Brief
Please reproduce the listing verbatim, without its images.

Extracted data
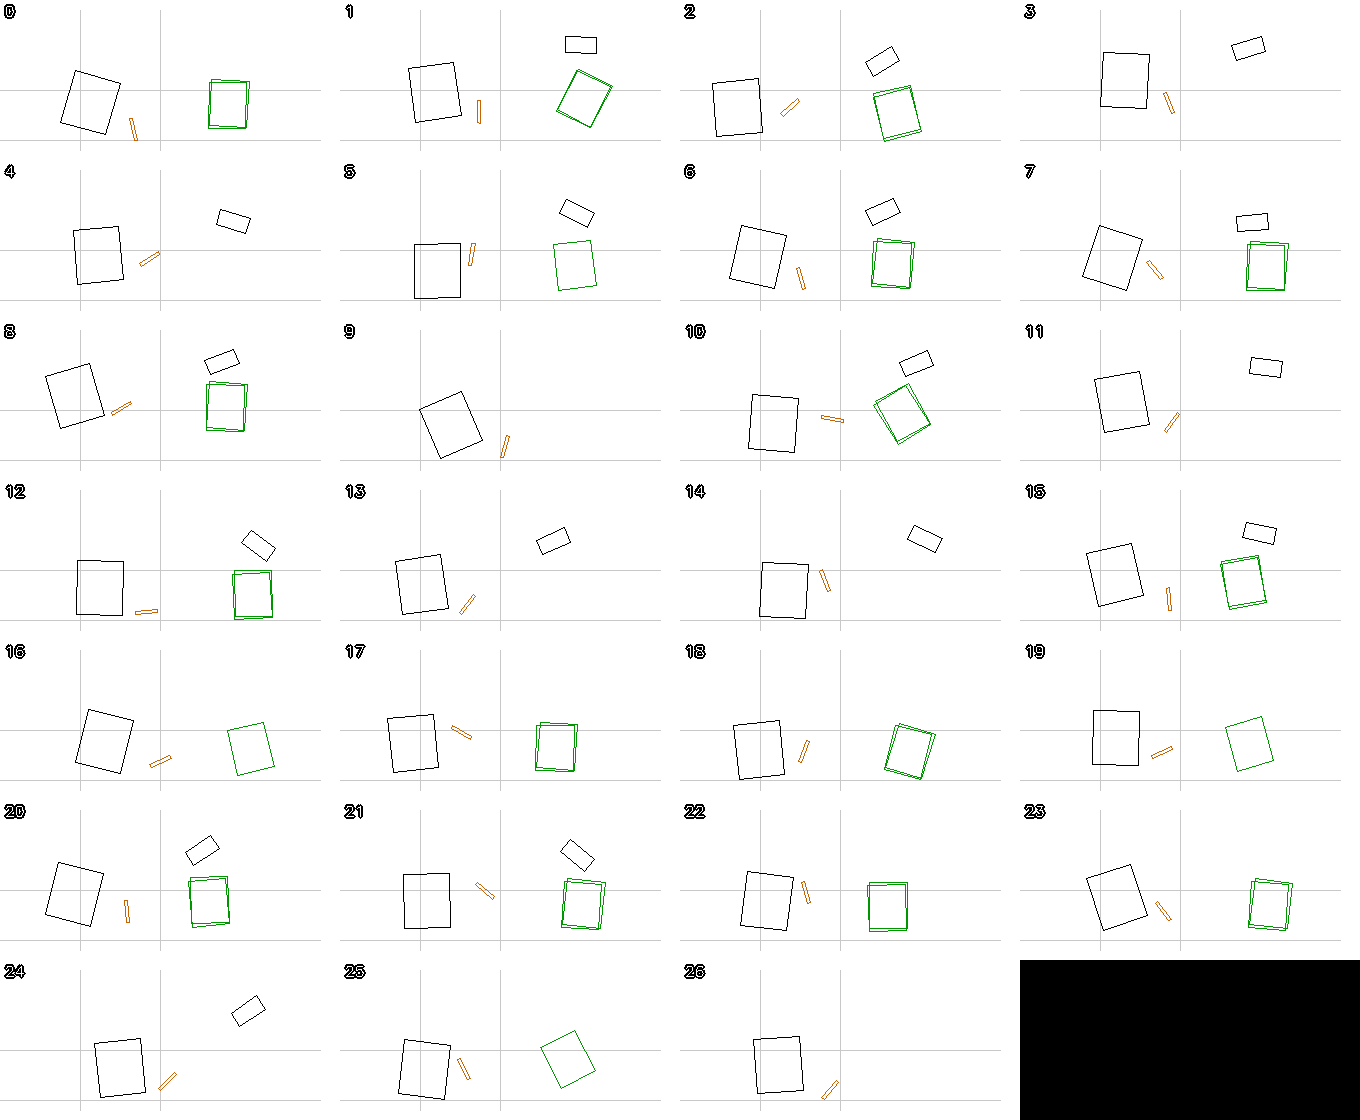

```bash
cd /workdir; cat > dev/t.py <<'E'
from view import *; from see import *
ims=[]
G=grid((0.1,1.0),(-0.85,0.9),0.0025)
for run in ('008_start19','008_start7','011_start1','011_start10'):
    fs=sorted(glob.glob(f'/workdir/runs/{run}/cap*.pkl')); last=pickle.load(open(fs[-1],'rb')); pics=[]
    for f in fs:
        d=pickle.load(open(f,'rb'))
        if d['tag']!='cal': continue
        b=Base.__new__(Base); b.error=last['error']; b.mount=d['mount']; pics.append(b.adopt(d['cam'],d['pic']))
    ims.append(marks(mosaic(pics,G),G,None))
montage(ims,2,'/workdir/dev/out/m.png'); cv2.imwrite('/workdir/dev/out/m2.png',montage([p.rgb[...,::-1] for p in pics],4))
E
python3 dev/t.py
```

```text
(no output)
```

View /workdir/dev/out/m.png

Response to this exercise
```bash
cd /workdir; cat > dev/t.py <<'E'
from view import *; from see import *
ims=[]
G=grid((0.1,1.0),(-0.85,0.9),0.0025)
for run in ('008_start19','008_start7','011_start1','011_start10'):
    fs=sorted(glob.glob(f'/workdir/runs/{run}/cap*.pkl')); last=pickle.load(open(fs[-1],'rb')); pics=[]
    for f in fs:
        d=pickle.load(open(f,'rb'))
        if d['tag']!='cal': continue
        b=Base.__new__(Base); b.error=last['error']; b.mount=d['mount']; pics.append(b.adopt(d['cam'],d['pic']))
    ims.append(marks(mosaic(pics,G),G,None))
montage(ims,2,'/workdir/dev/out/m.png'); cv2.imwrite('/workdir/dev/out/m2.png',montage([p.rgb[...,::-1] for p in pics],4))
E
python3 dev/t.py
```

```text
(no output)
```

View /workdir/dev/out/m.png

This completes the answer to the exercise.